Un  chemin qui monte, semblable aux milliers d’autres empruntés depuis la nuit des temps par les habitants de la région. Un sentier au milieu duquel le ruissellement des eaux de pluie avaient creusé de profondes rides sinueuses, ornées de cailloux ronds semblables à des galets et d’autres de formes diverses. 

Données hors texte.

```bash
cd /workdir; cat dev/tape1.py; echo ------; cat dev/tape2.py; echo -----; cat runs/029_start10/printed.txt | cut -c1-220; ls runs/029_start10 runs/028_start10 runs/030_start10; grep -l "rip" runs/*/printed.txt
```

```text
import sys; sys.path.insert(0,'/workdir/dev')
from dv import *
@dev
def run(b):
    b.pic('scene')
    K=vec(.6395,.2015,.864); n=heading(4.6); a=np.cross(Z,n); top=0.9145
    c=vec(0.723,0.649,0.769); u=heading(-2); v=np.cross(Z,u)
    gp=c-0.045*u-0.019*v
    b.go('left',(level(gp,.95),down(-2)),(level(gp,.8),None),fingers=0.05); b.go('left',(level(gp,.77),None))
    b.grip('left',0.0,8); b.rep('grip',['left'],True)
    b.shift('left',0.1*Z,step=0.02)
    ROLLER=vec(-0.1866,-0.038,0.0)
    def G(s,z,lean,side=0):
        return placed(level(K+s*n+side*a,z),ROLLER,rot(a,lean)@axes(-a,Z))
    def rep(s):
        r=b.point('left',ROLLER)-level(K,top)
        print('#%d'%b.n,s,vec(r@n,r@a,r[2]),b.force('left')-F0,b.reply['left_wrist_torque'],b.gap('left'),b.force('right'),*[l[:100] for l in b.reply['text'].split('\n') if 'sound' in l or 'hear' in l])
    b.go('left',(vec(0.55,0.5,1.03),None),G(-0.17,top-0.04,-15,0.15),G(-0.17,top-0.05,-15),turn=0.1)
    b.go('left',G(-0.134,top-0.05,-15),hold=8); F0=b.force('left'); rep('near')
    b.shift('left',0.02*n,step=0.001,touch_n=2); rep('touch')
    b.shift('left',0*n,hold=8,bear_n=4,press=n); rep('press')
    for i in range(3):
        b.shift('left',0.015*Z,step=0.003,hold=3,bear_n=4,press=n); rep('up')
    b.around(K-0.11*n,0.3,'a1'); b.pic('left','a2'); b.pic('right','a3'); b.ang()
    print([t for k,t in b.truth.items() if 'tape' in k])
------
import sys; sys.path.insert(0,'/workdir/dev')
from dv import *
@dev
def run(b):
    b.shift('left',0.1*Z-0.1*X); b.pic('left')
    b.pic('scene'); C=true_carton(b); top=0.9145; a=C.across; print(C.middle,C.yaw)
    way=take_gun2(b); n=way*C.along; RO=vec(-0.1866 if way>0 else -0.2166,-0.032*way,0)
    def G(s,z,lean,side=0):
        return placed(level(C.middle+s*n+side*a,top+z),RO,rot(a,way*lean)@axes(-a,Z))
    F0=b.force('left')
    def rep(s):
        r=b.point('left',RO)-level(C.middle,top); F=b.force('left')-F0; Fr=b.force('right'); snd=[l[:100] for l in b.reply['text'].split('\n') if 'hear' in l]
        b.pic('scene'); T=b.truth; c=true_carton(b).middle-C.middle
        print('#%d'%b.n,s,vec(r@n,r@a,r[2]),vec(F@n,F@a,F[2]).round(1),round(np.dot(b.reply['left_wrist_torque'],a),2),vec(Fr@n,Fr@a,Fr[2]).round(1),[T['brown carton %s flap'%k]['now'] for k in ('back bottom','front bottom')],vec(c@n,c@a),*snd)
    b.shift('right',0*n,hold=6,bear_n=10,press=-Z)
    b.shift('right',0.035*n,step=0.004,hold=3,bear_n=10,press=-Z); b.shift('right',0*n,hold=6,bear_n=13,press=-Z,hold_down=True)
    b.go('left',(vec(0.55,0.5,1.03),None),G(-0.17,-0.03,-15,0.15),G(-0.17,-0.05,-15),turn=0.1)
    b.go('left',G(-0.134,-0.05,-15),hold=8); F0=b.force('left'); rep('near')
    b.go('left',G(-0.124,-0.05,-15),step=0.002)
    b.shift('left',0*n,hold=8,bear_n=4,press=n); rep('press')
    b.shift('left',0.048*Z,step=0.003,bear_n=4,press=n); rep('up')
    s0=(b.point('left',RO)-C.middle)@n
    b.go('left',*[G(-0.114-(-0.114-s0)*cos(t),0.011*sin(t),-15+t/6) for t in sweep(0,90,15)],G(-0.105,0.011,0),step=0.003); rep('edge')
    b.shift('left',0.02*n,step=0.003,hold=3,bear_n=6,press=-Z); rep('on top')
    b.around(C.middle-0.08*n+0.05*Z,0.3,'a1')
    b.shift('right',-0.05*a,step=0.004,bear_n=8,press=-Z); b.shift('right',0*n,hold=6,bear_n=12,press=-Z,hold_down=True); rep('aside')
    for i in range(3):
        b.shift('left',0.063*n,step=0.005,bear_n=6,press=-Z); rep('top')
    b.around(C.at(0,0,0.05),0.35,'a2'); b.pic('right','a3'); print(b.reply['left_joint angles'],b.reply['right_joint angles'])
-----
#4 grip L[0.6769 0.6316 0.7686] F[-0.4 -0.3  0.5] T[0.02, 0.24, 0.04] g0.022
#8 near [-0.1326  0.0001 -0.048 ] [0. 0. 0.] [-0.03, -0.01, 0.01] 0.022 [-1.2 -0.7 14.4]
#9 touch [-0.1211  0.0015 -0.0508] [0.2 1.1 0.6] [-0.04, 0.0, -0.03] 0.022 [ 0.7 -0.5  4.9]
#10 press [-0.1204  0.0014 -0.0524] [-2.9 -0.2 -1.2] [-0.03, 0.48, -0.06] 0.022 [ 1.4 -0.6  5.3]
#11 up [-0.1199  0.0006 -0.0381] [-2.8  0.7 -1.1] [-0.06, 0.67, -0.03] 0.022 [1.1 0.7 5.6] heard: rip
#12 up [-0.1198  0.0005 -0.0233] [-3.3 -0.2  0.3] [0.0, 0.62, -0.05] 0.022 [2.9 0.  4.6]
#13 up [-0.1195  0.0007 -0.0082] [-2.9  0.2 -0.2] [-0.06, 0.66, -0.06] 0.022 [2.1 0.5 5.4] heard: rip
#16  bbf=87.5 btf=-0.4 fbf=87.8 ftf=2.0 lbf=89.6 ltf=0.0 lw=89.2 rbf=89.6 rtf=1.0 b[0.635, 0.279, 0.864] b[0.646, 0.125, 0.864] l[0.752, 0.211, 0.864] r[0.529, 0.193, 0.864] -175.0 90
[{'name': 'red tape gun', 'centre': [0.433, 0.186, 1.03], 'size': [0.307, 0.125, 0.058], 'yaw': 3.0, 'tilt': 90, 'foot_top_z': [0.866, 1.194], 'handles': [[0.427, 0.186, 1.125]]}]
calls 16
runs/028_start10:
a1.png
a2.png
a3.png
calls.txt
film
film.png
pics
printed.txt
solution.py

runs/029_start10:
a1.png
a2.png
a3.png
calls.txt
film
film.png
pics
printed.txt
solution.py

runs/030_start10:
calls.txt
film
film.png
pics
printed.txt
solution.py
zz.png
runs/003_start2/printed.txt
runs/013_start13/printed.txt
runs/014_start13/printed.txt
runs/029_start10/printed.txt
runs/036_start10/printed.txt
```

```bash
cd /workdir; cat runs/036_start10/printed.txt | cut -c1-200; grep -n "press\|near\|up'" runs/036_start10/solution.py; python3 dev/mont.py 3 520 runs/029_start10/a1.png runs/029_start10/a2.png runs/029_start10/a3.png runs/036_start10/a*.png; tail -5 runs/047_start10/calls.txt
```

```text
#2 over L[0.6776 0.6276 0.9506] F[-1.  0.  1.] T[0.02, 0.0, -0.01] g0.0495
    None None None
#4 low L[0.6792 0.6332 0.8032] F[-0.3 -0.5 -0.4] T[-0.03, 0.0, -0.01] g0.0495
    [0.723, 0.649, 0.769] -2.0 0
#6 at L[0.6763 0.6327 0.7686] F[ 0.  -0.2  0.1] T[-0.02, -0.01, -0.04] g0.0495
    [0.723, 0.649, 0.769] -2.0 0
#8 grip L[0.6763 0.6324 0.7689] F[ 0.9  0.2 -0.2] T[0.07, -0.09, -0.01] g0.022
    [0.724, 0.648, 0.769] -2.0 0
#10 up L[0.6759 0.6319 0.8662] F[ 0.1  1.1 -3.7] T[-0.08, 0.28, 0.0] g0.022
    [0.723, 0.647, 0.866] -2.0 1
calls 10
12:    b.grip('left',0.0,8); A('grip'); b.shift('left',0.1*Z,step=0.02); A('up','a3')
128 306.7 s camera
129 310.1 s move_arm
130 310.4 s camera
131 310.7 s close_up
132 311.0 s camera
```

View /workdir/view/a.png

Mes grands oncles El Hocine et Salah, frères de ma Grand-mère paternelle, occupaient encore une des maisons dont la plupart étaient désertées par les plus jeunes, rendus depuis fort longtemps des citadins bien intégrés. À notre arrivée et avant même de nous inviter à nous asseoir Dada El Hocine, nous dit ‘’Vous avez le temps de prendre un café, n’est-ce pas !?’’ Et, il ajouta ‘’installez vous sous le figuier. Ça ne sera pas long.’’ Il poursuivit d’un air narquois ‘’Te rends-tu compte à quel point la vie a changé’’…  Ma réponse était laconique mais je savais qu’il l’appréciait… ‘‘Il faut bien qu’elle change sinon on ne progresse pas…’’ Et lui de poursuivre sans transition, tout en faisant un clin d’œil à mes amis et accompagnateurs, que je feignais de ne pas voir,  ‘’Depuis que tu fais de la politique tu as appris à parler… ‘’.

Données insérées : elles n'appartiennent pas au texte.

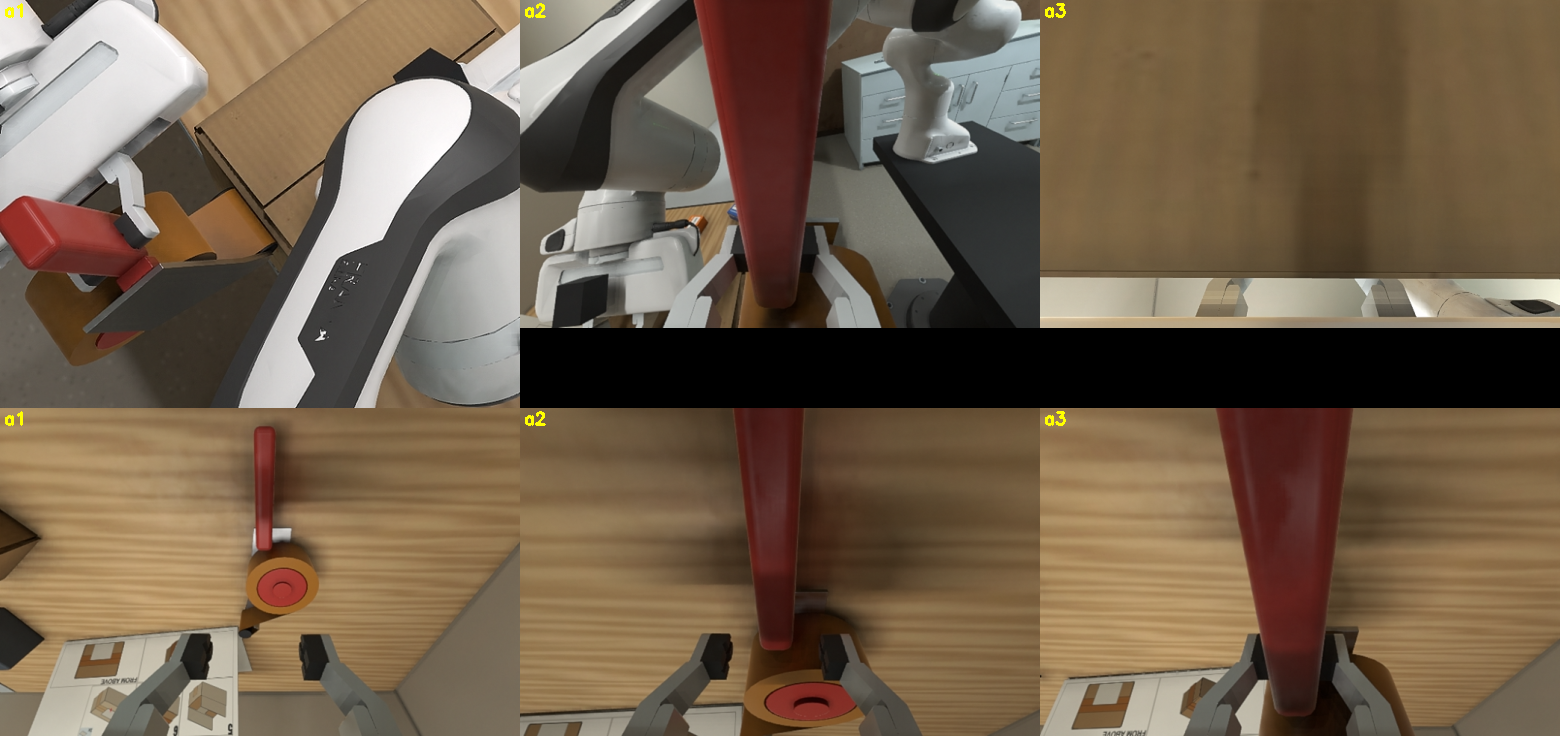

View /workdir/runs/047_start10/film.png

Je souriais et le laissais faire la conversation. Il expliquait avec moult détails, comment, pourquoi et à quel moment, mon arrière grand père Ali, le bâtisseur, avait décidé de quitter la Kabylie pour s’installer dans les Aurès. ‘’Vous savez, nous dit-il, vous avez beau vous éloignez du nid familial, vous y revenez toujoursun jour ou l’autre. Vous revenez avec un regard neuf, une vision neuve, un amour neuf, une compréhension de la vie différente de celle que les anciens avaient’’.
Mustapha, participait à la conversation alors que Kamel, se faisait discret sans  perdre un mot de la conversation. En fait, Mustapha, n’hésitait pas à dire qu’en ce qui le concerne il passait presque tous ses Week-ends avec son frère à Ain El Hammam alors que s’il n’insistait pas nous resterions toujours à Alger… Et mon oncle tout en hochant la tête, nous invitait à suivre son exemple, ‘’vous savez, les jeunes, l’air de la montagne est bon pour les poumons et une nuit de sommeil à proximité du Djurdjura vaut mille nuits à Alger... vous devriez revenir plus souvent !
Kamel se hasarda avec un ‘’ça serait en effet intéressant de venir vous donner un coup de main dans le petit jardin si en même temps vous nous parlez un peu plus de l’histoire des gens du village’’. Et, mon oncle de partir d’un rire rauque Ah ! Toi aussi tu as appris à poser des conditions, crois-tu que j’ai besoin de vous pour faire pousser quelques salades ? Rappelle-moi déjà ton nom !?
Je suis un Ait Mebarek, répondit Kamel.
Qui est ton père ?
C’est Da L’hacène.
Ah ! Bon, serais-tu le fils de Dhahbia ?
Oui ! répondit Kamel.
Donc, toi aussi tu es de la famille. Ton père était un brave homme honnête et courageux… Que devient ton frère Hamid, c’est l’ainé, n’est-ce pas !? Lui aussi est comme ton père. Il a su être un bon chef de famille. Dis-lui de venir me voir.
Nous primes le café qu’il nous servi tout en poursuivant notre conversation. Une heure plus tard nous étions sur la route à analyser ce qu’il nous avait dit. Il ressortit de celle-ci, notamment, que ces anciens sont une mémoire vivante de leur histoire, de celle de la famille et bien entendu de la région. Il fallait réfléchir à la façon de les faire parler et d’enregistrer tout ce qu’ils pouvaient nous raconter.
Ferid Chikhi

28 avr. 2014

Un Numide en Amérique du Nord - 216

Les vrais indépendantistes et les ‘’intermittents’’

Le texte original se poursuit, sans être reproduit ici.